– Что ты говоришь? – вскричал батюшка. – Андрей Степанов?..
– Приказал вам долго жить, – прервал дворецкий, входя в комнату. Он умер!.. Да, сударь! Ровно в десять часов.
Кольчугин замолчал.
– Ну, подлинно диковинный случай! – сказал Алексей Иванович Асанов. – И если твой отец не любил красного словца прибавить…
– Терпеть не мог, батюшка! Он во всем уезде слыл таким правдухою, что псовые охотники не смели при нем о своих отъезжих полях и борзых собаках и словечка вымолвить.
– Да что ж тут странного! – прервал приятель мой Заруцкий. – Ваш батюшка заспался, не помнил, что зажег две свечи, и видел просто во сне то, что за несколько минут читал наяву.
– Так, сударь, так! – продолжал Кольчугин. – Да только вот что: спустя несколько времени узнали, что действительно в эту самую ночь три казака с Дону и приказный из города проезжали через село, только нигде не останавливались; и в том же году, когда стали поверять бутылки в погребе, так четырех бутылок виноградного вина и двух бутылок наливки нигде не оказалось.
– Да! Это довольно странное стечение обстоятельств, – сказал исправник.
– И все этому дивились, батюшка! – промолвил Кольчугин.
– То есть проезду казаков и подьячего, – прервал Заруцкий, – а что в погребе не нашлось несколько бутылок, так это доказывает только одно, что ключник покойного вашего батюшки любил отведать барского винца и наливки и при сем удобном случае свалил всю беду на безответного черта.
– Вот о чем хлопочет! – сказал Черемухин, взглянув исподлобья на моего приятеля. – Ты настоящий Фома не верный! Да что тут удивительного? Такие ли бывают случаи в жизни? Ну, если б я рассказал вам то, что слышал сам своими ушами от одного из моих знакомых…
– Который узнал об этом, – подхватил с улыбкою исправник, – от своего приятеля, а этому приятелю рассказывала кума, а кума слышала от своего дедушки, а дедушка…

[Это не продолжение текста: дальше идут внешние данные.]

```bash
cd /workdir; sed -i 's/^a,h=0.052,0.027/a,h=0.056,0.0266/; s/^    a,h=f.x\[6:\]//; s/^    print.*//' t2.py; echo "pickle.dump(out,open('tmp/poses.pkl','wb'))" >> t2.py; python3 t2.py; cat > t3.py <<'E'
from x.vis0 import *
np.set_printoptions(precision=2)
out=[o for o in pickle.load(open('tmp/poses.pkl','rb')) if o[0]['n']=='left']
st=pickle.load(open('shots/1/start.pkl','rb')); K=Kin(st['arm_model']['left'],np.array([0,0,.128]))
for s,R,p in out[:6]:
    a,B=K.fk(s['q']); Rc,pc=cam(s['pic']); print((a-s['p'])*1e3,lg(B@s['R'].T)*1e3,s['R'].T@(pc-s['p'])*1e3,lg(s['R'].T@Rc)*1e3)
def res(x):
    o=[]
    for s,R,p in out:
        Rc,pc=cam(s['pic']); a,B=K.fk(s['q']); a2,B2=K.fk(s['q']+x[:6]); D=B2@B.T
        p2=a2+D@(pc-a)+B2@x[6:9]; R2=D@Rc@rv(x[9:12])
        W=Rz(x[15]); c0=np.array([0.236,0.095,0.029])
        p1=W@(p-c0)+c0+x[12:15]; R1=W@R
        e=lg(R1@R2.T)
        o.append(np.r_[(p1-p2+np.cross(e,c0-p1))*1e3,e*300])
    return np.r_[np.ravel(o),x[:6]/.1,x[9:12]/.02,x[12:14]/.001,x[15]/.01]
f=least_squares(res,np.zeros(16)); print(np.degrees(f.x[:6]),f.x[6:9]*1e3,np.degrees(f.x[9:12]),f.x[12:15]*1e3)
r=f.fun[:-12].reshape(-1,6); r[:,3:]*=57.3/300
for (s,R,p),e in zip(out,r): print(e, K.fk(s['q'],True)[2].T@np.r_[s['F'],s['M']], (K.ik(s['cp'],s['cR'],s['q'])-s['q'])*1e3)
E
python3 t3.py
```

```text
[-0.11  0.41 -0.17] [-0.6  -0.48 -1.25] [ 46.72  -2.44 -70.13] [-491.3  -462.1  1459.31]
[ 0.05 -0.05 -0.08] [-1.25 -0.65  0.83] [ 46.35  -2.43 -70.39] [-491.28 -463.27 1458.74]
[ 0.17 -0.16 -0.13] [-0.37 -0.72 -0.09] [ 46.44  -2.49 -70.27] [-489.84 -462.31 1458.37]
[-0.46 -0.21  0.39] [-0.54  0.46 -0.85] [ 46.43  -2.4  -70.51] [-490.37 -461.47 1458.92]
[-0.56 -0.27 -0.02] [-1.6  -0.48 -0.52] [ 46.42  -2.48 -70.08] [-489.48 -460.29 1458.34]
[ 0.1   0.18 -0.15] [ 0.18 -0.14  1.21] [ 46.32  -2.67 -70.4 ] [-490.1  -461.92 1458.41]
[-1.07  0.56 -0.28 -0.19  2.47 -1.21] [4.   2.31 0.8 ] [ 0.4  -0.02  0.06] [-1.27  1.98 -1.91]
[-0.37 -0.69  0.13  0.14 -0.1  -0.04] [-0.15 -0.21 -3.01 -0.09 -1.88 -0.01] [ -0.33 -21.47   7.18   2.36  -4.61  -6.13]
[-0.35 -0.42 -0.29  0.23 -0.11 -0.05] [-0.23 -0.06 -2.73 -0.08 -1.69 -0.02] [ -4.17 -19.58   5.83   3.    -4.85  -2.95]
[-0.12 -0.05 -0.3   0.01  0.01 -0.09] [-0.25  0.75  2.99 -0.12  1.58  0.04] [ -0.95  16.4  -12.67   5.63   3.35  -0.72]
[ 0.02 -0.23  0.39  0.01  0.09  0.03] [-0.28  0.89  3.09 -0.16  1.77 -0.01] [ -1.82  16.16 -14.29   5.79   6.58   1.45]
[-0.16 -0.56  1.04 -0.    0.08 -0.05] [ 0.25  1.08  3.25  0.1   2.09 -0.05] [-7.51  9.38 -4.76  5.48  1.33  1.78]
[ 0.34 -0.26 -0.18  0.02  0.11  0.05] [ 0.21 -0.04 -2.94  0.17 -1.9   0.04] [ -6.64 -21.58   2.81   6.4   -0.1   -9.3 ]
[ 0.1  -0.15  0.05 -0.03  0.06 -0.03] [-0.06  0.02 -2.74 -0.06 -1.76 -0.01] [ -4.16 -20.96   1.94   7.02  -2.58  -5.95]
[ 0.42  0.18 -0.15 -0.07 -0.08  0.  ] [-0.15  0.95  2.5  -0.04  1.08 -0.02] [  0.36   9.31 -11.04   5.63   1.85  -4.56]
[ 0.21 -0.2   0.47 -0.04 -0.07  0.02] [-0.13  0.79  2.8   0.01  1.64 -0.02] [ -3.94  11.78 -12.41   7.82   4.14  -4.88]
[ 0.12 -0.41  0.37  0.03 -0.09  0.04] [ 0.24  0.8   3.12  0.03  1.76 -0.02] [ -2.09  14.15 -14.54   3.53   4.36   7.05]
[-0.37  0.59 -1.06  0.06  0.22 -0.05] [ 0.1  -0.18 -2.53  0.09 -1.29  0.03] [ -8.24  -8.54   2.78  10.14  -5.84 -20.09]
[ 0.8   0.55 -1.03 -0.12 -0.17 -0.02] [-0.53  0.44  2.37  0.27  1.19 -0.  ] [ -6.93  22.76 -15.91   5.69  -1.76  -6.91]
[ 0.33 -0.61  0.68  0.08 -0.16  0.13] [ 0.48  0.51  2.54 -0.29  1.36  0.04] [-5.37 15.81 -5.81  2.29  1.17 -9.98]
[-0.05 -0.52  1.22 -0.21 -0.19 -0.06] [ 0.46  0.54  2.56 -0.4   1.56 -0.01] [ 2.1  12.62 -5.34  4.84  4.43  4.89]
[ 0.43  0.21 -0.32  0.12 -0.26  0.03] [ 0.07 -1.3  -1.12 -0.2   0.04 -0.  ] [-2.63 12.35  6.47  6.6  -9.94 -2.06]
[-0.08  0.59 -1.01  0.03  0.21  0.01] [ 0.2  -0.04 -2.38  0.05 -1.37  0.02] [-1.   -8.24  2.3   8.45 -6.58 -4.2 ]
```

– Нет, сударь, извините, – прервал Черемухин, – тот, кто мне это рассказывал, не только был очевидцем, но даже действующим лицом в сем необычайном приключении.
– Необычайном! – повторил с любопытством хозяин.
– Да, Алексей Иванович! Подлинно, чудный случай! Да и такой-то чудный, что мне совестно вам рассказывать, тем более что я не могу никак сомневаться в истине сего происшествия.
– Ах, батюшки! – вскричал исправник. – Да это становится весьма интересным. Сделай милость, Прохор Кондратьич, не томи, рассказывай скорее.
– Проказит он, господа! – сказал хозяин, покачивая головою.
– Так я же вам докажу, что нет, – прервал Черемухин. – Прошу послушать. Да слушай и ты, – продолжал он, подмигнув Заруцкому, – ты все подводишь под общие законы природы; посмотрим, как ты изъяснишь мне естественным образом то, что случилось с моим приятелем!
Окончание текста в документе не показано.